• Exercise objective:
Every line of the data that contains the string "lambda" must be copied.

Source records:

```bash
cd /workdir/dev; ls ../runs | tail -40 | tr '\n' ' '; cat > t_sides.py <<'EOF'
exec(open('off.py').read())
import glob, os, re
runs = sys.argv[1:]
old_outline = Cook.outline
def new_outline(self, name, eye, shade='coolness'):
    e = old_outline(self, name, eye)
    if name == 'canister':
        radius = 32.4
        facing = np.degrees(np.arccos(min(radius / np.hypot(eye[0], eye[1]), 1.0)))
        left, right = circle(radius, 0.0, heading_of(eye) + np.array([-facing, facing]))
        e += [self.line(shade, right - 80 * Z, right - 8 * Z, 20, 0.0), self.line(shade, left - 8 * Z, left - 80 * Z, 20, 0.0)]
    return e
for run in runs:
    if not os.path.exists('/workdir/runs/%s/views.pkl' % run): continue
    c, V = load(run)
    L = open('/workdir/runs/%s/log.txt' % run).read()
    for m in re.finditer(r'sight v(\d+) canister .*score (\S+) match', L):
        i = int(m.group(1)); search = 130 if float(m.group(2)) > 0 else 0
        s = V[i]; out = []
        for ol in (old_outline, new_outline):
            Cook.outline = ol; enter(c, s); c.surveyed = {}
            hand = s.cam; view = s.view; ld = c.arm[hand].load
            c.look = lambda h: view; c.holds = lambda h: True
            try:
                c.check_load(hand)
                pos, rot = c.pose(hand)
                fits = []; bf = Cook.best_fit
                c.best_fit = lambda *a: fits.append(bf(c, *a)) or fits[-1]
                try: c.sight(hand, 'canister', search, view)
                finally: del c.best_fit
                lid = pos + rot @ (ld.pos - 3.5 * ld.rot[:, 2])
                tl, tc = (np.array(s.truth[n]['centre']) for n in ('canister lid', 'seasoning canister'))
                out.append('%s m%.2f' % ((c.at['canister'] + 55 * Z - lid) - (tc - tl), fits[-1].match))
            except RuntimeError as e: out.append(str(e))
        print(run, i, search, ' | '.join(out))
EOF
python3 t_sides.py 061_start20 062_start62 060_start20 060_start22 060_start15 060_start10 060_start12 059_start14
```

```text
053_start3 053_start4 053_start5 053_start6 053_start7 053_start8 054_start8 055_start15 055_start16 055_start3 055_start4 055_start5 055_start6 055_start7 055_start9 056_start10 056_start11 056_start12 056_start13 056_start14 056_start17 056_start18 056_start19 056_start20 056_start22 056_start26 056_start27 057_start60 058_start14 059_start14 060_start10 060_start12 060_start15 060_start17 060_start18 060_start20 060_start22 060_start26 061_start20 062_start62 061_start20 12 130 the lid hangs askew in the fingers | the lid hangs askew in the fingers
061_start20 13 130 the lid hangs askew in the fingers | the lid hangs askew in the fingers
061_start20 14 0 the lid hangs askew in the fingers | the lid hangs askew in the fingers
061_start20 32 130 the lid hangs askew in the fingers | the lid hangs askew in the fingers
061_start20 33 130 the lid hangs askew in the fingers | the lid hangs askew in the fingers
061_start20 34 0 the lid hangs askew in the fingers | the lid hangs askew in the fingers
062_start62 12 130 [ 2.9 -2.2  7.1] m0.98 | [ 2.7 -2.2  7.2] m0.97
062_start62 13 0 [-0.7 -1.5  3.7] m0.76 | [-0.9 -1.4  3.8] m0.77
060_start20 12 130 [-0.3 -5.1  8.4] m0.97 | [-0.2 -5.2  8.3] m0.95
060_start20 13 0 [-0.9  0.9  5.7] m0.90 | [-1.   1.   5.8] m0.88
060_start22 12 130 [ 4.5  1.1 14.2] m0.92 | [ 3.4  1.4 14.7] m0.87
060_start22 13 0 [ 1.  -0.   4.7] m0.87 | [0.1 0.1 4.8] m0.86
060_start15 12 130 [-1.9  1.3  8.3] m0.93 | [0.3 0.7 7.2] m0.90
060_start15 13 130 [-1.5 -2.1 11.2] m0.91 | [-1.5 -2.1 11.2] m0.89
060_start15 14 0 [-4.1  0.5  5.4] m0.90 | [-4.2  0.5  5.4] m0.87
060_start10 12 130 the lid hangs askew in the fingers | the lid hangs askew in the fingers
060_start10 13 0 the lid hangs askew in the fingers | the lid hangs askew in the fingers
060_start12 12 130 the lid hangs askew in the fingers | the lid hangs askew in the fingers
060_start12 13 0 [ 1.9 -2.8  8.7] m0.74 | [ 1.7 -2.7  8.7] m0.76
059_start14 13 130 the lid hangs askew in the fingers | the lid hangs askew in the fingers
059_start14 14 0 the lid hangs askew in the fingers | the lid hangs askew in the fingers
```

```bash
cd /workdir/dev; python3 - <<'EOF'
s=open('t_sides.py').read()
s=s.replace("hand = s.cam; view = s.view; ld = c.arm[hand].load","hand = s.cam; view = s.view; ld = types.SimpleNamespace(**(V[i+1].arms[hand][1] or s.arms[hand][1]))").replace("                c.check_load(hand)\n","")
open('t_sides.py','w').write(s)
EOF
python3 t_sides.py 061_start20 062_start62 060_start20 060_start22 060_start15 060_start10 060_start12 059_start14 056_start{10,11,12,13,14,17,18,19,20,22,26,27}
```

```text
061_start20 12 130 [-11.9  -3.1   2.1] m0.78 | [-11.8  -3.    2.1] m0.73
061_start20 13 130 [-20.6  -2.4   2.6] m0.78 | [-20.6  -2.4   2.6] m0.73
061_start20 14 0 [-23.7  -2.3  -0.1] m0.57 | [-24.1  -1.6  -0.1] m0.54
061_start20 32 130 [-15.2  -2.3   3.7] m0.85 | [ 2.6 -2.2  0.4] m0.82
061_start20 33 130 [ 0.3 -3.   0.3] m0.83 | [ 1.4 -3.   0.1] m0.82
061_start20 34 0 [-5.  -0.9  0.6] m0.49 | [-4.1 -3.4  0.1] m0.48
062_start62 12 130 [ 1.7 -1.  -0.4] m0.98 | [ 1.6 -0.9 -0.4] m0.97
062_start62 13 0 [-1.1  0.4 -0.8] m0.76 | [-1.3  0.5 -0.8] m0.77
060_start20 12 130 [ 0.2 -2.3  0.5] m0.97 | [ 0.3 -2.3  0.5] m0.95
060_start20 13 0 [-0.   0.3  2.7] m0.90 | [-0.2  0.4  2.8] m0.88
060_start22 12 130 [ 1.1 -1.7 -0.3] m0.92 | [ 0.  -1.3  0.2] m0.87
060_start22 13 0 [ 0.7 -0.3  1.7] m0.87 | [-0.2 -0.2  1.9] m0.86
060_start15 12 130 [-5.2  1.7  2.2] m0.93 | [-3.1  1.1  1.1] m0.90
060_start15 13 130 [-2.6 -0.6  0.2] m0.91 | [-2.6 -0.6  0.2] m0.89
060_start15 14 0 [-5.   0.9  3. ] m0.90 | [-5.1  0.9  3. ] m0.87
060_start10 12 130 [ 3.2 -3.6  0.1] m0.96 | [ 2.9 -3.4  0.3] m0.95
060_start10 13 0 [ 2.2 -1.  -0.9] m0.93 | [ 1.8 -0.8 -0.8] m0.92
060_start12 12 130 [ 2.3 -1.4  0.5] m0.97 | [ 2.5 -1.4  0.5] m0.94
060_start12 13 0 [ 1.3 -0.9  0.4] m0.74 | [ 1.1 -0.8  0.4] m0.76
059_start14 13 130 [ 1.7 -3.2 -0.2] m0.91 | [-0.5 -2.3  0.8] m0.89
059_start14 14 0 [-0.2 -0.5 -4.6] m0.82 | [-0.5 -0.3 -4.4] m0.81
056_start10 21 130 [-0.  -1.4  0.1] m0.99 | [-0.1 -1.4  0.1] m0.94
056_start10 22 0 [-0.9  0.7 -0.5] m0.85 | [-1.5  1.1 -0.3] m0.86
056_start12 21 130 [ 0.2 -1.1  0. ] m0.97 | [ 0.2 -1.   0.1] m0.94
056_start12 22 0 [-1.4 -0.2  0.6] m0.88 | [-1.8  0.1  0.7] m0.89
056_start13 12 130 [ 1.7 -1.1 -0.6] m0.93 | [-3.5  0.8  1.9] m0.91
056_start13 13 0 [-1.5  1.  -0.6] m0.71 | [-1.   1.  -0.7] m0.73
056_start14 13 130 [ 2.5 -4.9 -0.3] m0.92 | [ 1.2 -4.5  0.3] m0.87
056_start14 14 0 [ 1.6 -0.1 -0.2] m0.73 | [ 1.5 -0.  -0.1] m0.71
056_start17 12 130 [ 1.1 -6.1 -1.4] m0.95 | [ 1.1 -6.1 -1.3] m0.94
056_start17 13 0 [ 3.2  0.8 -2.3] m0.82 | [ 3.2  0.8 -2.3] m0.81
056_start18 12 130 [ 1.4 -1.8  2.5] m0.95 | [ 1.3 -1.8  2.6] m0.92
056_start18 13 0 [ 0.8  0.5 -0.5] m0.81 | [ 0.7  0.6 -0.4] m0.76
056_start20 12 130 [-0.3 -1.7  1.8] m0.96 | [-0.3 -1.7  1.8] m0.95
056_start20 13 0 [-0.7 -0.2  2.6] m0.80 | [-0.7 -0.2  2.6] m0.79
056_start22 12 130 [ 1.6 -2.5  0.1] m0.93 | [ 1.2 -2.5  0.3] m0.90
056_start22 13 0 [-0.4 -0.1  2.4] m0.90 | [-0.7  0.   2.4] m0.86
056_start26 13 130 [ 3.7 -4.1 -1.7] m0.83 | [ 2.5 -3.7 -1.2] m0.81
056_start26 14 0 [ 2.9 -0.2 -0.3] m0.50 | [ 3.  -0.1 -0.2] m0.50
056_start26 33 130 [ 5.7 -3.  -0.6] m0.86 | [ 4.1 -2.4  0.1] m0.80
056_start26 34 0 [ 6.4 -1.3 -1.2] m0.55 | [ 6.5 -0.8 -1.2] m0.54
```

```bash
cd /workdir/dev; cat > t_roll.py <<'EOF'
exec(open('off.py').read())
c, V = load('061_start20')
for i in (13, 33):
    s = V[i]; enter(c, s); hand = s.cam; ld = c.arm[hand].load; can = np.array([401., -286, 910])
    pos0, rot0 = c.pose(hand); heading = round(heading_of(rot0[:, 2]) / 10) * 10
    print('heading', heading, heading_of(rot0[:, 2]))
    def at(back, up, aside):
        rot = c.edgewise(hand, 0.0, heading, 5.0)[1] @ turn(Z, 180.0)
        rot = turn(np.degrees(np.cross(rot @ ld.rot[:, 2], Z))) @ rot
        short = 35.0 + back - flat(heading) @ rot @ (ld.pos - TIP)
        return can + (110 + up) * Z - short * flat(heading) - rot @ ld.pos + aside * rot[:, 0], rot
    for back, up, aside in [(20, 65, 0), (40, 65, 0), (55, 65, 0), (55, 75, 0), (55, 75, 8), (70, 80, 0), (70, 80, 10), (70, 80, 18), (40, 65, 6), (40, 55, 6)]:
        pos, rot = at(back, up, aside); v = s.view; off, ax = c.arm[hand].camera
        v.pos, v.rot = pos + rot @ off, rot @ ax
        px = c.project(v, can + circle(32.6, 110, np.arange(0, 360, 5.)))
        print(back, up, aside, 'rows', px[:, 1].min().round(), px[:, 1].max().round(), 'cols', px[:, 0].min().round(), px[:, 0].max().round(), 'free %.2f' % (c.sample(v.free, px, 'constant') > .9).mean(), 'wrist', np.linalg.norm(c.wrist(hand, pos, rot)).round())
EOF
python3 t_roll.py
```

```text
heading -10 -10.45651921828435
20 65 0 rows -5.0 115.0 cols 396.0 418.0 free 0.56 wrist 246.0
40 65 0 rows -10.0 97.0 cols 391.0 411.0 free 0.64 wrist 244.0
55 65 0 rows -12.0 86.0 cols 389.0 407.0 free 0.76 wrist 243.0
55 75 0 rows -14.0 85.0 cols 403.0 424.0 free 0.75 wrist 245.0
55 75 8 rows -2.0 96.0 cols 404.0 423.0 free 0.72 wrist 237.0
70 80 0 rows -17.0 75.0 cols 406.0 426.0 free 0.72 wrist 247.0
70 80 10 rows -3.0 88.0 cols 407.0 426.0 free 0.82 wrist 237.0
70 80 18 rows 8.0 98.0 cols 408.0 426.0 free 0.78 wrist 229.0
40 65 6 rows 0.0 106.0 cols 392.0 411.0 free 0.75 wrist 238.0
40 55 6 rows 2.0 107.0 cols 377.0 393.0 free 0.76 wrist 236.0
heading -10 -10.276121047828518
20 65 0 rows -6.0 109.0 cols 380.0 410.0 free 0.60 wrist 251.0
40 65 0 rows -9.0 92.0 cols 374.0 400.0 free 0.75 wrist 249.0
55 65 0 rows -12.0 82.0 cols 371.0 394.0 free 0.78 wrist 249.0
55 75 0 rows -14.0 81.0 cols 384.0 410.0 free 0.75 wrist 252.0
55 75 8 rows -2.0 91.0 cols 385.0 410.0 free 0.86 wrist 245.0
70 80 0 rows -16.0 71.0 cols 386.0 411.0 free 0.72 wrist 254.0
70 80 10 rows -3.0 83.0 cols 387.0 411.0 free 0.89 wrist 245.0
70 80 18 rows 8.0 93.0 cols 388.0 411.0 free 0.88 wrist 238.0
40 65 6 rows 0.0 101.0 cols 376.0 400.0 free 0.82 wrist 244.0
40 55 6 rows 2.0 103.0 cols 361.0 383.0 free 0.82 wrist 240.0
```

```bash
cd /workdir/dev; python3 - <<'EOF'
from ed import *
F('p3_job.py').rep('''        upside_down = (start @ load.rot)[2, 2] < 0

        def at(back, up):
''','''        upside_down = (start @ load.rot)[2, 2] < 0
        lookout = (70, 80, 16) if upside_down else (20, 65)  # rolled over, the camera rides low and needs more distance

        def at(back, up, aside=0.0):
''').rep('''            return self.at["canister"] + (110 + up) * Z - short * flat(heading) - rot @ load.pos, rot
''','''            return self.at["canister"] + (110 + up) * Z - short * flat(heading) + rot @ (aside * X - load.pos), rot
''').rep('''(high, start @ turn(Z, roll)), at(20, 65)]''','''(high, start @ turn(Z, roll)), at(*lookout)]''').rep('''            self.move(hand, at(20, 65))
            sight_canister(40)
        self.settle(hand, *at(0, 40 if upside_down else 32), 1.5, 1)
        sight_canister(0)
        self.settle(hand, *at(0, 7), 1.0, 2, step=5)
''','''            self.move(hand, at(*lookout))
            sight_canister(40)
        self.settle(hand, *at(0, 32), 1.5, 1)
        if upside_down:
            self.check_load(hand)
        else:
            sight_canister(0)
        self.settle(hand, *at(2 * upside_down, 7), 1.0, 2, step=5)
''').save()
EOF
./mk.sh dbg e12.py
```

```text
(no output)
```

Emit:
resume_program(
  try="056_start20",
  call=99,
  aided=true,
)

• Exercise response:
            c.look = lambda h: view; c.holds = lambda h: True
                c.best_fit = lambda *a: fits.append(bf(c, *a)) or fits[-1]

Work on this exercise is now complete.